Today someone sent me an e-mail that, it seems, all of my students and half of the people I see every day have also received. It goes something like this:


Kanye West interrupted Patrick Swayze's funeral and announced that Michael Jackson's was better.


What is it with Kanye? First he tries to live like a gangsta. Then he has a near-death experience in a car crash and gets religion. Then, I must say, he made some really good--or at least conscious--music. And now this? It's like he's copping a gangsta attitude again. But this time, he's fooling no-one.

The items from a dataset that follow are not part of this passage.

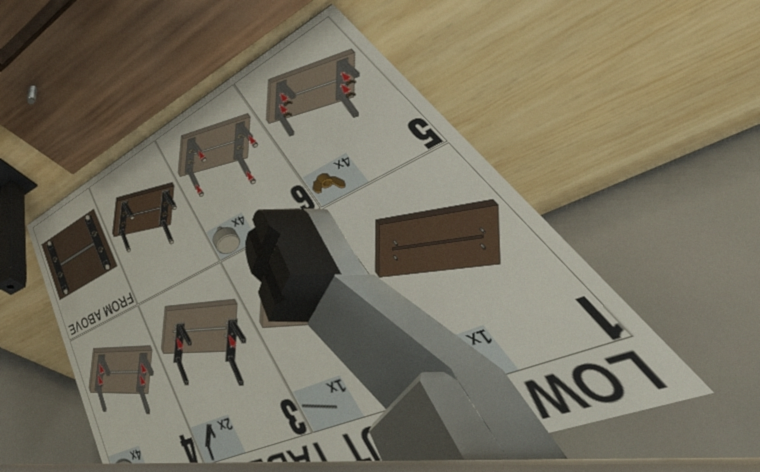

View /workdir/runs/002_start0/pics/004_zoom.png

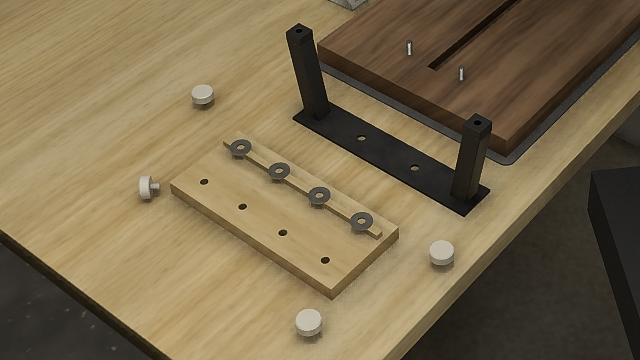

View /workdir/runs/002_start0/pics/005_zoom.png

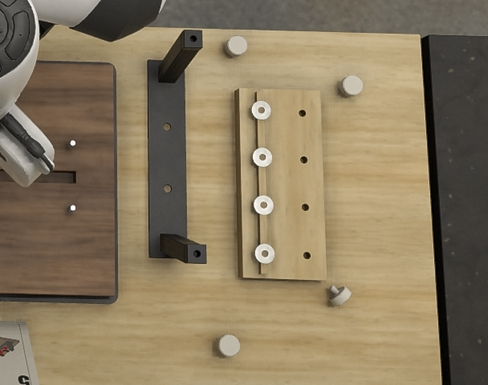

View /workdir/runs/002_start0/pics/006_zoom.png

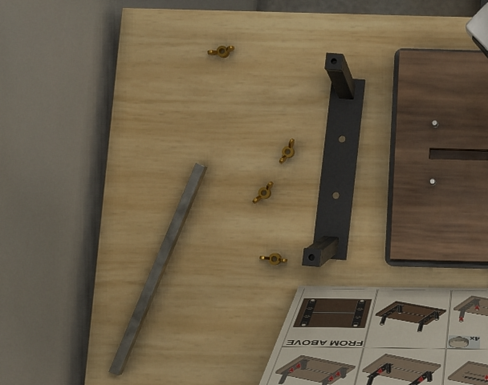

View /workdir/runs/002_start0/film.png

More precisely, he's not convincing at being famous for being famous. He--thankfully!--won't be a male hip-hop version of Madonna, or even Michael Jackson. But I hope that he doesn't share another part of their fate: Becoming a cariacture of one's self and having one's best work more than twenty years in the past. Of course, Kanye isn't yet old enough for the latter. But it could happen, and I think he will seem even more like a parody than MJ or Madonna, simply because he's not the entertainer either of them is or was. I mean, at least for a time, it was fun to see Madonna being, well, Madonna and Jacko being a kind of Peter Pan. I simply can't imagine what makes, or could make, Kanye similarly compelling, apart from his music--or at least what he was doing about four or five years ago.

Now I'm really glad I never bought those Kanye West pills!